The room with sky blue Rogan walls was lit up by a fluorescent bulb. White light illuminated the corners and with it, her empty safe. In the adjacent room, Nissa’s father had lit up a cigarette, and its smoke had traveled in from the windows, as if to tease her. She peeped in one more time, into the hole to make sure that she had not rushed it all.
When nothing but dark depth met her eyes, she stomped her feet in reckless frustration and shook up the skeleton of the house. Soon there was a knock on the door. Nissa ran to unlock it and saw her mother was on the other side.
Nissa’s face wrinkled with fear, but her mother only noticed the mess in the room.
“What happened here?”
She screamed at Nissa for the disoriented state of her bedroom. She paced towards the heap and swung up the bedsheet. Immediately starting to fold. Her mother, muttering under her breath. and Nissa, brooding over the thief, were both rattled when her father walked in with a cigarette between his fingers.
“What happened here?….Are you two fighting?” he said, turning from one woman to another. He took a puff of smoke and exhaled the gush of the Four-Square. Covering up the room in a dense cloud, he walked towards the window and sat resting his pelvis on the shelf..

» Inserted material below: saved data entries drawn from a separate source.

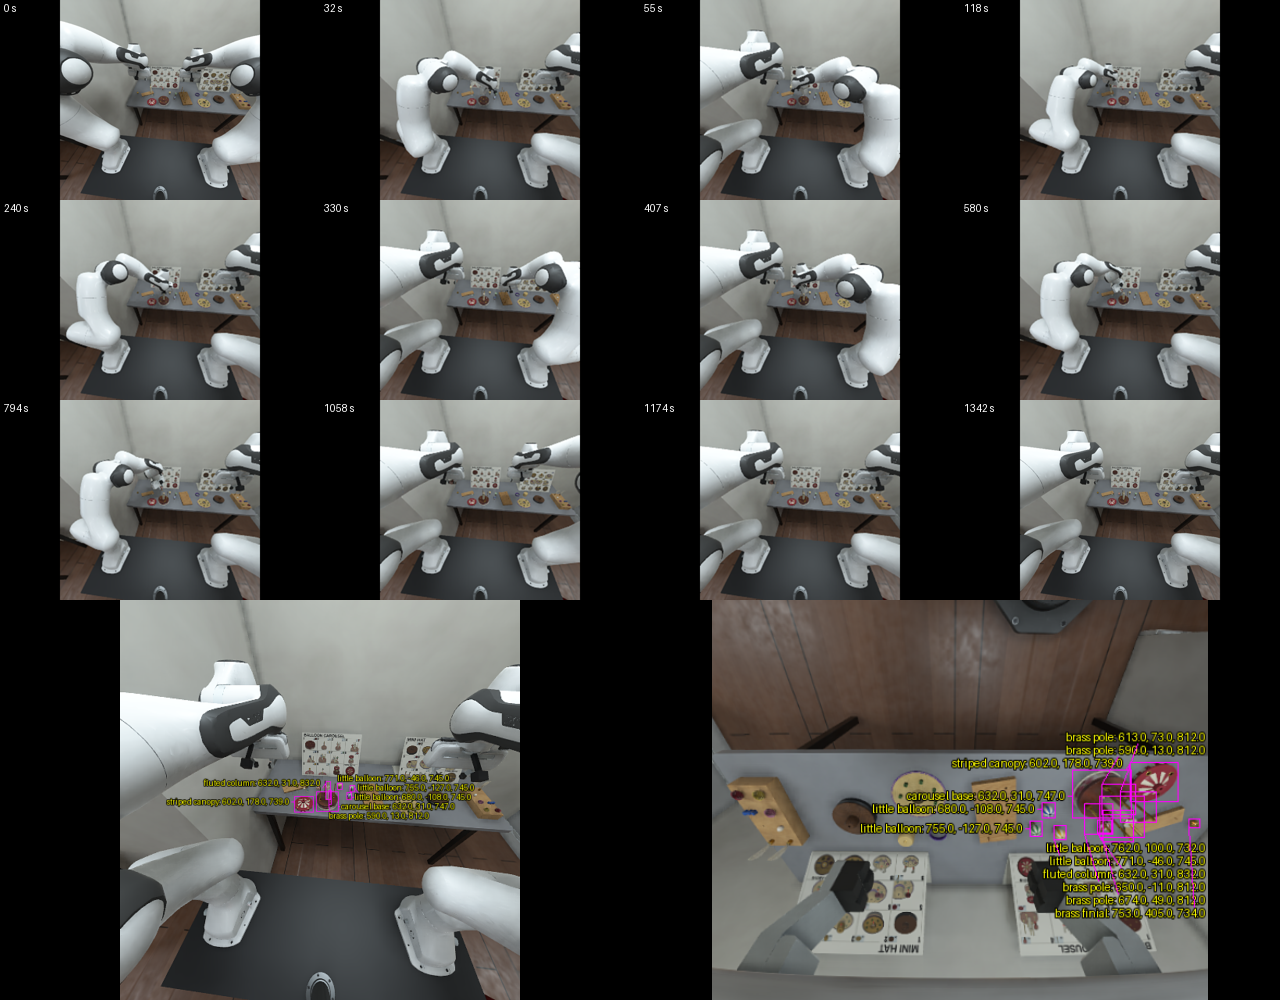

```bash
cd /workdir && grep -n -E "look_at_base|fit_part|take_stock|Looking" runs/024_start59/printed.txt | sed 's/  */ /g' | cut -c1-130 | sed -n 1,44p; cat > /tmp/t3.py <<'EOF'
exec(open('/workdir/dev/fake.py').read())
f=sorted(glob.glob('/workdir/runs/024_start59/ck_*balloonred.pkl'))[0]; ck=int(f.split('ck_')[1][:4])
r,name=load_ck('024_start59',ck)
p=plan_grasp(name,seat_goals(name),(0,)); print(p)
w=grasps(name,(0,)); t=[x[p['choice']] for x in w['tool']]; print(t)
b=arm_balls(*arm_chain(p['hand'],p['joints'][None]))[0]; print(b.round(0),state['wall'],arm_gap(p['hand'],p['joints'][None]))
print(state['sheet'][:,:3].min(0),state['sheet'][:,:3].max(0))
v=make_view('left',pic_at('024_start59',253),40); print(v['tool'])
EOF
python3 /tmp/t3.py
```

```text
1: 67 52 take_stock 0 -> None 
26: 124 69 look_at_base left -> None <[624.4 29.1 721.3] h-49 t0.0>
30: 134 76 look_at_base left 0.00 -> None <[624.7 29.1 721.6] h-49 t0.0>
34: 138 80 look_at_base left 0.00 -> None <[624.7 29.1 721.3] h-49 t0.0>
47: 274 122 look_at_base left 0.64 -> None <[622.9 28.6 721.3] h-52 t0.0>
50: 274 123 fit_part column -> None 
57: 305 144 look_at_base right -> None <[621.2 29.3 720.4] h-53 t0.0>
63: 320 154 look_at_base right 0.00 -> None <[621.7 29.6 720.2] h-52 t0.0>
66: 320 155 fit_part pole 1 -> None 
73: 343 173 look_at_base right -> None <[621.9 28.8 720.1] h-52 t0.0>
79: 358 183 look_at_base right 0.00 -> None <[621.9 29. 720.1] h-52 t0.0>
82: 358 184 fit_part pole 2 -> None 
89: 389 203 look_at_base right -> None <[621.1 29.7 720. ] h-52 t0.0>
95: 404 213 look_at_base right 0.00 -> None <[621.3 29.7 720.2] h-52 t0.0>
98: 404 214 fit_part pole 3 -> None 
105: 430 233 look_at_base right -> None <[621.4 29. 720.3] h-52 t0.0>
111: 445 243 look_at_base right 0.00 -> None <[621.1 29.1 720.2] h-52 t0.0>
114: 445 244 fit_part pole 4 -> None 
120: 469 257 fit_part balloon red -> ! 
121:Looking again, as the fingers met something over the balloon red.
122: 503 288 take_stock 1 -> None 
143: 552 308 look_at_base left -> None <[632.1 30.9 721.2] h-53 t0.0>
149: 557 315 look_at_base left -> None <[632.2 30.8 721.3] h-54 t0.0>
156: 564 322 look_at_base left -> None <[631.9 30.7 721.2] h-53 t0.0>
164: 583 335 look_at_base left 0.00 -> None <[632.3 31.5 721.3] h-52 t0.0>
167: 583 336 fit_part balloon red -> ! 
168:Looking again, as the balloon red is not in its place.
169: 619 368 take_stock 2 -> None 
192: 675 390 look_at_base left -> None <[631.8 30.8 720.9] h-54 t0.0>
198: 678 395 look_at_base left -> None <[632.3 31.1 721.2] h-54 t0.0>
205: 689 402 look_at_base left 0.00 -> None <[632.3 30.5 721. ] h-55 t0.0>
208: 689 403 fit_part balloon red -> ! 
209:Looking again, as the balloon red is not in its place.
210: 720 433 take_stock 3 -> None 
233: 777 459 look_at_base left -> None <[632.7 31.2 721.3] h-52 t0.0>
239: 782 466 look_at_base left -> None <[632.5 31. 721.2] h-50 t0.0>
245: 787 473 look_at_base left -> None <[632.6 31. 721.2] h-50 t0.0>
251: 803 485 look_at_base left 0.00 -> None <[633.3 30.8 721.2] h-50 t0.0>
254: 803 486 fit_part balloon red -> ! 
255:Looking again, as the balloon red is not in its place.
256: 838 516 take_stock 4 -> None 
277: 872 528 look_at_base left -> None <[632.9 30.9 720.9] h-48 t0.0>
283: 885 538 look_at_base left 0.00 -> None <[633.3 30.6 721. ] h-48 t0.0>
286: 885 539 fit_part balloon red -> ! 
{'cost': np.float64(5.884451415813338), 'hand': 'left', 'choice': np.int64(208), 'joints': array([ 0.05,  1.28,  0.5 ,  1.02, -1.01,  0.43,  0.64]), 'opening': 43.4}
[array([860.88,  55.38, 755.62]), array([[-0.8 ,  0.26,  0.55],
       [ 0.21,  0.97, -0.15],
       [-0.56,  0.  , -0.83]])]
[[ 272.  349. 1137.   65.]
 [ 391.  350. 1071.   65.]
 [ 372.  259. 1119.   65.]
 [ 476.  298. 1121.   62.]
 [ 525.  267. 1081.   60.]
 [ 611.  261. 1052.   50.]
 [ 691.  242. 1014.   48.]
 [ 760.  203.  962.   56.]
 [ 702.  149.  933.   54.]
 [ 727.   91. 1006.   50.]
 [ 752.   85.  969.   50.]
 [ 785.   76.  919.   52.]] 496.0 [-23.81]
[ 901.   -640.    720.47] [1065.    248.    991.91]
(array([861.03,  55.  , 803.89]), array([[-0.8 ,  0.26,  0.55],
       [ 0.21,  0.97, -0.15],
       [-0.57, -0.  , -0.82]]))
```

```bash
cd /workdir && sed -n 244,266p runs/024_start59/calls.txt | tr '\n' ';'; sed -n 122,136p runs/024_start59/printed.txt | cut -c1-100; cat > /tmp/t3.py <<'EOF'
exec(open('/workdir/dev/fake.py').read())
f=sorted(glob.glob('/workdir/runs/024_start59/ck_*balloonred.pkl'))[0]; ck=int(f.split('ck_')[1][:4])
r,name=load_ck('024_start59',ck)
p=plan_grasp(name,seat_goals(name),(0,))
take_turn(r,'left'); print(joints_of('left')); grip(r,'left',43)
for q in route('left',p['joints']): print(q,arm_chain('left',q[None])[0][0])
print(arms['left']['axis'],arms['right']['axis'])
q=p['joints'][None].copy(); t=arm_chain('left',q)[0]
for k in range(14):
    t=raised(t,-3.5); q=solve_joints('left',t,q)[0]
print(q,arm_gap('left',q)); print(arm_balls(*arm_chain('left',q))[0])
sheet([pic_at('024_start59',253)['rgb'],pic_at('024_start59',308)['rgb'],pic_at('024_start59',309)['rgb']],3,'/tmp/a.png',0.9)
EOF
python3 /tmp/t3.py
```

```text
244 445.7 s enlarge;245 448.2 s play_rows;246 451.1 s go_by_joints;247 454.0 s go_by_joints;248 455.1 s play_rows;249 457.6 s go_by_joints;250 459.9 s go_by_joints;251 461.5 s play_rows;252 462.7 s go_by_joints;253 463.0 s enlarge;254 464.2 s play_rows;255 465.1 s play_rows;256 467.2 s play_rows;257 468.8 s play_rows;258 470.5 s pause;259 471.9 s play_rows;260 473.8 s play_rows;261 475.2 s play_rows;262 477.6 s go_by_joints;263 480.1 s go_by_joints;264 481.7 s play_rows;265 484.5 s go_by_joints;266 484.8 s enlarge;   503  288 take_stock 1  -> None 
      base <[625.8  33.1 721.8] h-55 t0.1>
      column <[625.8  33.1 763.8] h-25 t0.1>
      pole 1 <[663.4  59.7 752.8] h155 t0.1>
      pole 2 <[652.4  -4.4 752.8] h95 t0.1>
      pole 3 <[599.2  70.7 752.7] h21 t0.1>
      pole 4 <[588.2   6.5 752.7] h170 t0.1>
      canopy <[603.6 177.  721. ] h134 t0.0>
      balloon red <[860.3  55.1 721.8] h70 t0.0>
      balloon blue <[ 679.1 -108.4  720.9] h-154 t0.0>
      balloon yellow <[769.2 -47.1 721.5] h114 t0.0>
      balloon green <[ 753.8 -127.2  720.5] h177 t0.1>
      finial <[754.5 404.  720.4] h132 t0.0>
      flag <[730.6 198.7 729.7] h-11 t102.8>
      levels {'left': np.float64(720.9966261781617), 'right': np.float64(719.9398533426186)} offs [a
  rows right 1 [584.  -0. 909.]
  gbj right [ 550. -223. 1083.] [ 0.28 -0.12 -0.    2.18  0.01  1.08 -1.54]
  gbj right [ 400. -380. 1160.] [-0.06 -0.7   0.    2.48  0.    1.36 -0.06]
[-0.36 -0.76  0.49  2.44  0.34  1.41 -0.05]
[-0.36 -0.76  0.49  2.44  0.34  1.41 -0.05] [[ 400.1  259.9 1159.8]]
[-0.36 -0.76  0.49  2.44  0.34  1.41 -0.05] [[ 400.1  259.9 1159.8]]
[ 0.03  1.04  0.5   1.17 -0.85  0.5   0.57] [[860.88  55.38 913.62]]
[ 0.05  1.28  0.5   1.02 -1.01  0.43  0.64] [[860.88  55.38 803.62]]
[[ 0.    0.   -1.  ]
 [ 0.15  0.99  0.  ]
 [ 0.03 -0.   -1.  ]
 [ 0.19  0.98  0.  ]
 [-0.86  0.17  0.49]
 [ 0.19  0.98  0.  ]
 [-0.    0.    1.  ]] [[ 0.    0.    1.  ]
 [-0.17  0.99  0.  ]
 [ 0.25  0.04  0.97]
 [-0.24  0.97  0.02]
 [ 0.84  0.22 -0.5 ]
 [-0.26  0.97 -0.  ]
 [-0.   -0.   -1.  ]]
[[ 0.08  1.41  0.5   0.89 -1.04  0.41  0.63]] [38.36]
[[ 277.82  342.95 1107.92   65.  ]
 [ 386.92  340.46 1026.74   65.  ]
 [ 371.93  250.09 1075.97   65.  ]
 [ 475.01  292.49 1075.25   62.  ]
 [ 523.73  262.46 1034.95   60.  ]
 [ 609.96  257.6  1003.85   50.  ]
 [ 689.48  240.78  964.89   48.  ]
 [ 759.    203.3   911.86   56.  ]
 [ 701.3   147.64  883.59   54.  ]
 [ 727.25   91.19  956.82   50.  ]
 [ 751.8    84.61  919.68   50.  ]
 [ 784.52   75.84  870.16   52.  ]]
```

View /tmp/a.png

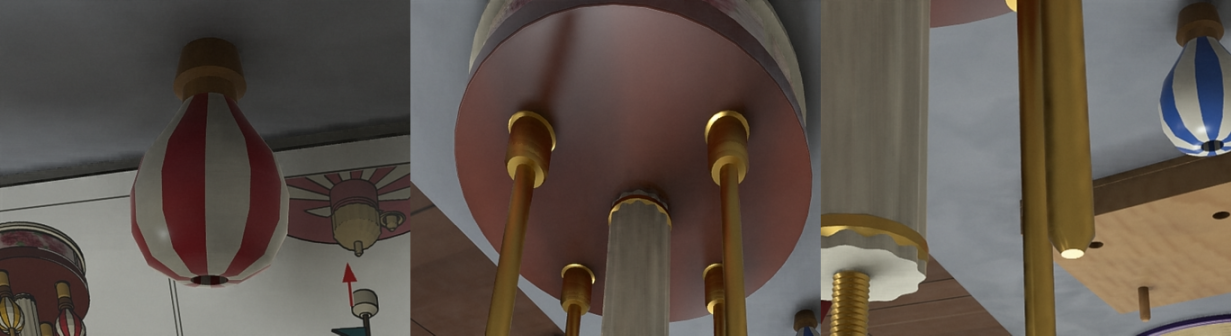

Nissa felt the smoke touching her nose. Suddenly calm and aware of her father, she gazed at the man with the cigarette in his hands. The smoke followed him around. His disinterest towards the untidy room, his ease, revealed something to Nissa. Catching the cold whiff of a man smoking so openly in the house, she eyed her fathers burnt out cigarette as he flicked the ash down the window.
“I saw a mouse coming out from that hole” Nissa pointed at the wall and left the room.